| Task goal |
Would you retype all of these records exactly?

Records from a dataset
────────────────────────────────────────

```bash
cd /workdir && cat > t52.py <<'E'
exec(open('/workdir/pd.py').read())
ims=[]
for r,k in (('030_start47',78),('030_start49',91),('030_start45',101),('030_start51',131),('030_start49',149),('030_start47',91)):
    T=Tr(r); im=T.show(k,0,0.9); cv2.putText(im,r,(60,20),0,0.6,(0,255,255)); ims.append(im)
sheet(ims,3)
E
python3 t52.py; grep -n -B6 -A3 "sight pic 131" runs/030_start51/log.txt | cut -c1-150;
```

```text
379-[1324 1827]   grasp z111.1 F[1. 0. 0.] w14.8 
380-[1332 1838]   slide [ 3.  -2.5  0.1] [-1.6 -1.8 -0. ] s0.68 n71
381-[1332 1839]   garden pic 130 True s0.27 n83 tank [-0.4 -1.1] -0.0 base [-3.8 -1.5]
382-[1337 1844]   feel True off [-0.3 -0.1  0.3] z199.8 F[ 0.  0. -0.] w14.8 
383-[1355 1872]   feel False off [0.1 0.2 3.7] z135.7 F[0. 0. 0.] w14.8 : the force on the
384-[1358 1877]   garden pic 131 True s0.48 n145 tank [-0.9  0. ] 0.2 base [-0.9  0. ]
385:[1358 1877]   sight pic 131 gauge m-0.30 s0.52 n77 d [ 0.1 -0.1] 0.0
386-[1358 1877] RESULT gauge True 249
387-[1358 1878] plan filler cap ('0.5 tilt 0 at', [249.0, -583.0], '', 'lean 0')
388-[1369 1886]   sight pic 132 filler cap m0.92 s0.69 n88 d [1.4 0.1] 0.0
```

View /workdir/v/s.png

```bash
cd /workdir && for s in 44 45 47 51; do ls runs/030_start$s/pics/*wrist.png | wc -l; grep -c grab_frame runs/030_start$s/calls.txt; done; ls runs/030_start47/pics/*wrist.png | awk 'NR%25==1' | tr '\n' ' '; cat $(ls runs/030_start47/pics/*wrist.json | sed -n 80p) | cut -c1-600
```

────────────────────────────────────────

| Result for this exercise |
```bash
cd /workdir && cat > t52.py <<'E'
exec(open('/workdir/pd.py').read())
ims=[]
for r,k in (('030_start47',78),('030_start49',91),('030_start45',101),('030_start51',131),('030_start49',149),('030_start47',91)):
    T=Tr(r); im=T.show(k,0,0.9); cv2.putText(im,r,(60,20),0,0.6,(0,255,255)); ims.append(im)
sheet(ims,3)
E
python3 t52.py; grep -n -B6 -A3 "sight pic 131" runs/030_start51/log.txt | cut -c1-150;
```

```text
379-[1324 1827]   grasp z111.1 F[1. 0. 0.] w14.8 
380-[1332 1838]   slide [ 3.  -2.5  0.1] [-1.6 -1.8 -0. ] s0.68 n71
381-[1332 1839]   garden pic 130 True s0.27 n83 tank [-0.4 -1.1] -0.0 base [-3.8 -1.5]
382-[1337 1844]   feel True off [-0.3 -0.1  0.3] z199.8 F[ 0.  0. -0.] w14.8 
383-[1355 1872]   feel False off [0.1 0.2 3.7] z135.7 F[0. 0. 0.] w14.8 : the force on the
384-[1358 1877]   garden pic 131 True s0.48 n145 tank [-0.9  0. ] 0.2 base [-0.9  0. ]
385:[1358 1877]   sight pic 131 gauge m-0.30 s0.52 n77 d [ 0.1 -0.1] 0.0
386-[1358 1877] RESULT gauge True 249
387-[1358 1878] plan filler cap ('0.5 tilt 0 at', [249.0, -583.0], '', 'lean 0')
388-[1369 1886]   sight pic 132 filler cap m0.92 s0.69 n88 d [1.4 0.1] 0.0
```

View /workdir/v/s.png

```bash
cd /workdir && for s in 44 45 47 51; do ls runs/030_start$s/pics/*wrist.png | wc -l; grep -c grab_frame runs/030_start$s/calls.txt; done; ls runs/030_start47/pics/*wrist.png | awk 'NR%25==1' | tr '\n' ' '; cat $(ls runs/030_start47/pics/*wrist.json | sed -n 80p) | cut -c1-600
```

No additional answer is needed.